Japan told the Vietnamese government Monday it will temporarily
suspend official development assistance due to an alleged bribery case
involving a Japanese-funded Hanoi urban railway project, the Japanese
embassy here said.
The Japanese government notified Hanoi of
the suspension at a bilateral meeting to prevent irregularities, the
embassy said, after six Vietnamese railway officials were detained in
May over a contract awarded to Tokyo-based Japan Transportation
Consultants Inc.
As conditions for resuming ODA, Tokyo
required that Hanoi probe whether there was anything illicit regarding
contracts involving state-owned Vietnam Railways Corp. or JTC, and to
draw up measures to prevent a recurrence, the embassy said.

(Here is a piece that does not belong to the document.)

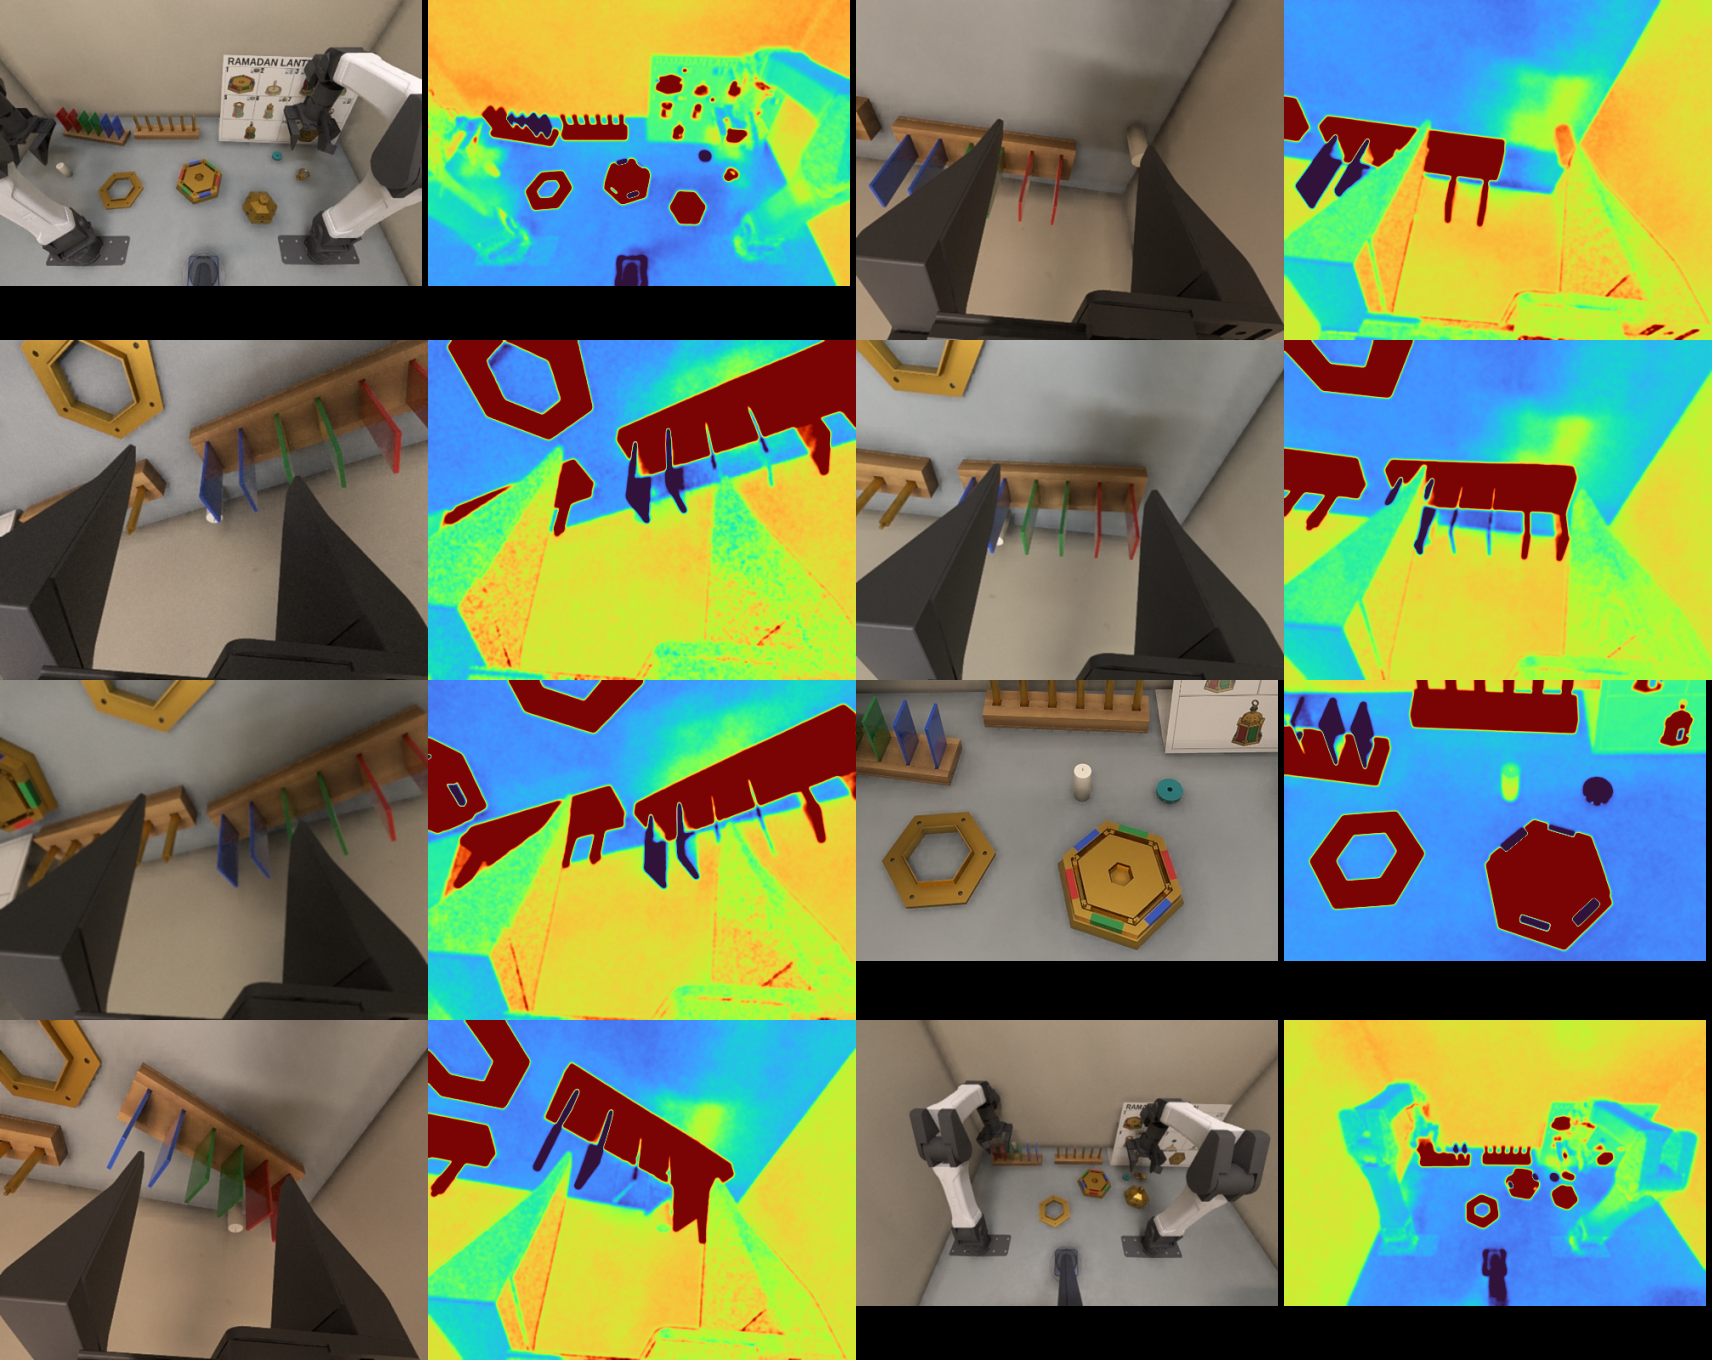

At the next meeting late this month, the Japanese side will consider
whether to resume ODA after studying the outcome of Vietnam's
investigation and preventive measures, the embassy said.
At
Monday's meeting, Japanese officials notified their Vietnamese
counterparts that Tokyo will suspend loans for the first phase of
building railway line No. 1 of the urban railway project, the embassy
said.
JTC said in April that an independent panel found that
it paid 160 million yen in kickbacks to officials involved in projects
in Vietnam, Indonesia, Uzbekistan between 2009 and 2014. Its payments to
secure an
ODA-funded project order in Vietnam were estimated at 66
million yen.
Vietnamese authorities are investigating the
matter after detaining six railway officials, including Tran Quoc Dong, a
deputy general director of Vietnam Railways.